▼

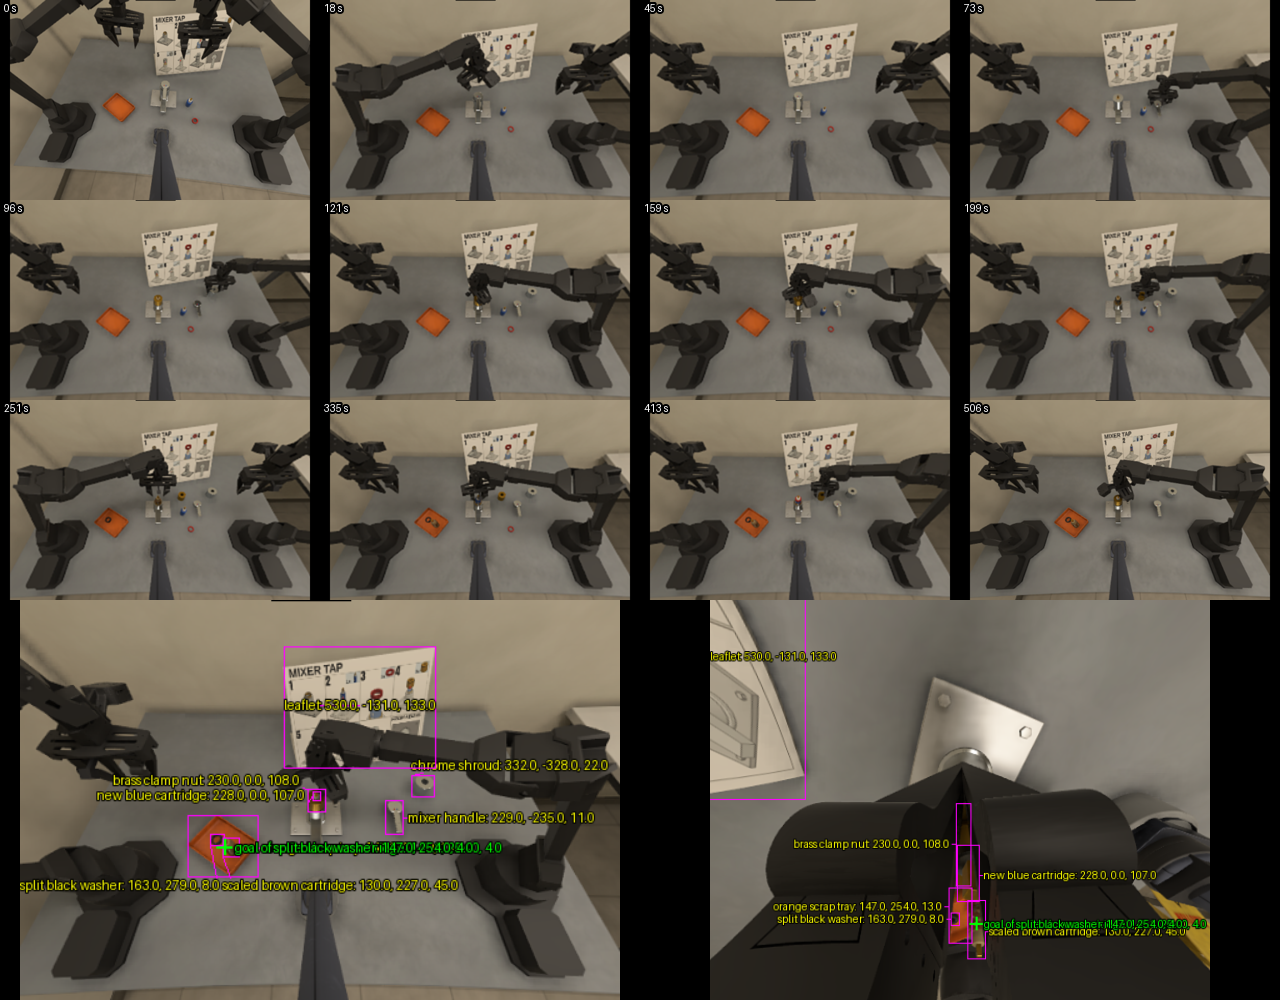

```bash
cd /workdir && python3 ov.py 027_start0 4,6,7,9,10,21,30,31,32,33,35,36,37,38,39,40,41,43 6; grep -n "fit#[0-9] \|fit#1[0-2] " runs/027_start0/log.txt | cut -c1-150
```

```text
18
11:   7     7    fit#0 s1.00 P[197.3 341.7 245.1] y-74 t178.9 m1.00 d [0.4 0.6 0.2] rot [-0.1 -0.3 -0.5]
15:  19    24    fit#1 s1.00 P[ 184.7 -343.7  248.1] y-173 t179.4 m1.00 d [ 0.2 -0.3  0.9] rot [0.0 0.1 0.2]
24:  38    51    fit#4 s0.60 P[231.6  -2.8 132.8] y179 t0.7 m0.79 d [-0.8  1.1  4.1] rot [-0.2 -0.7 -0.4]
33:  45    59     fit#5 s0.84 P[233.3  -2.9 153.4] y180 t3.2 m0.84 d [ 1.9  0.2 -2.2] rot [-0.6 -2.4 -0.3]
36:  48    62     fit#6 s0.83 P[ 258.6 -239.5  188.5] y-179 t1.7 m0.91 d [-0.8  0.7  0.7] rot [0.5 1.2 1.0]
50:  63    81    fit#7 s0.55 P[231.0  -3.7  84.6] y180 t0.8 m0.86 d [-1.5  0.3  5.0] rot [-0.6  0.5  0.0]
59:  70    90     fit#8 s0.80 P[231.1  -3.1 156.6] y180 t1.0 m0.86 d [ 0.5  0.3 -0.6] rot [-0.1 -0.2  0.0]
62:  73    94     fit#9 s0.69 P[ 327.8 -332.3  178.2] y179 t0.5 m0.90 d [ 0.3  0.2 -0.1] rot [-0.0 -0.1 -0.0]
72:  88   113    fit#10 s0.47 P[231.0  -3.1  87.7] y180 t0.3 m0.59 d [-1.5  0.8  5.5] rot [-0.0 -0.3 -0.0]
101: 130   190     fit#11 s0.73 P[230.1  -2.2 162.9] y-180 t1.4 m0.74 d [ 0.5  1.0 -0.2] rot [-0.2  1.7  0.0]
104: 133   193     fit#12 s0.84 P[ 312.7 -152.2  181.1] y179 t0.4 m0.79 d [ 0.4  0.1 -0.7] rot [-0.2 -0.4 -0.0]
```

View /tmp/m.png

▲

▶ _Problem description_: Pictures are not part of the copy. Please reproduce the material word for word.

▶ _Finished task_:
```bash
cd /workdir && python3 ov.py 027_start0 4,6,7,9,10,21,30,31,32,33,35,36,37,38,39,40,41,43 6; grep -n "fit#[0-9] \|fit#1[0-2] " runs/027_start0/log.txt | cut -c1-150
```

```text
18
11:   7     7    fit#0 s1.00 P[197.3 341.7 245.1] y-74 t178.9 m1.00 d [0.4 0.6 0.2] rot [-0.1 -0.3 -0.5]
15:  19    24    fit#1 s1.00 P[ 184.7 -343.7  248.1] y-173 t179.4 m1.00 d [ 0.2 -0.3  0.9] rot [0.0 0.1 0.2]
24:  38    51    fit#4 s0.60 P[231.6  -2.8 132.8] y179 t0.7 m0.79 d [-0.8  1.1  4.1] rot [-0.2 -0.7 -0.4]
33:  45    59     fit#5 s0.84 P[233.3  -2.9 153.4] y180 t3.2 m0.84 d [ 1.9  0.2 -2.2] rot [-0.6 -2.4 -0.3]
36:  48    62     fit#6 s0.83 P[ 258.6 -239.5  188.5] y-179 t1.7 m0.91 d [-0.8  0.7  0.7] rot [0.5 1.2 1.0]
50:  63    81    fit#7 s0.55 P[231.0  -3.7  84.6] y180 t0.8 m0.86 d [-1.5  0.3  5.0] rot [-0.6  0.5  0.0]
59:  70    90     fit#8 s0.80 P[231.1  -3.1 156.6] y180 t1.0 m0.86 d [ 0.5  0.3 -0.6] rot [-0.1 -0.2  0.0]
62:  73    94     fit#9 s0.69 P[ 327.8 -332.3  178.2] y179 t0.5 m0.90 d [ 0.3  0.2 -0.1] rot [-0.0 -0.1 -0.0]
72:  88   113    fit#10 s0.47 P[231.0  -3.1  87.7] y180 t0.3 m0.59 d [-1.5  0.8  5.5] rot [-0.0 -0.3 -0.0]
101: 130   190     fit#11 s0.73 P[230.1  -2.2 162.9] y-180 t1.4 m0.74 d [ 0.5  1.0 -0.2] rot [-0.2  1.7  0.0]
104: 133   193     fit#12 s0.84 P[ 312.7 -152.2  181.1] y179 t0.4 m0.79 d [ 0.4  0.1 -0.7] rot [-0.2 -0.4 -0.0]
```

View /tmp/m.png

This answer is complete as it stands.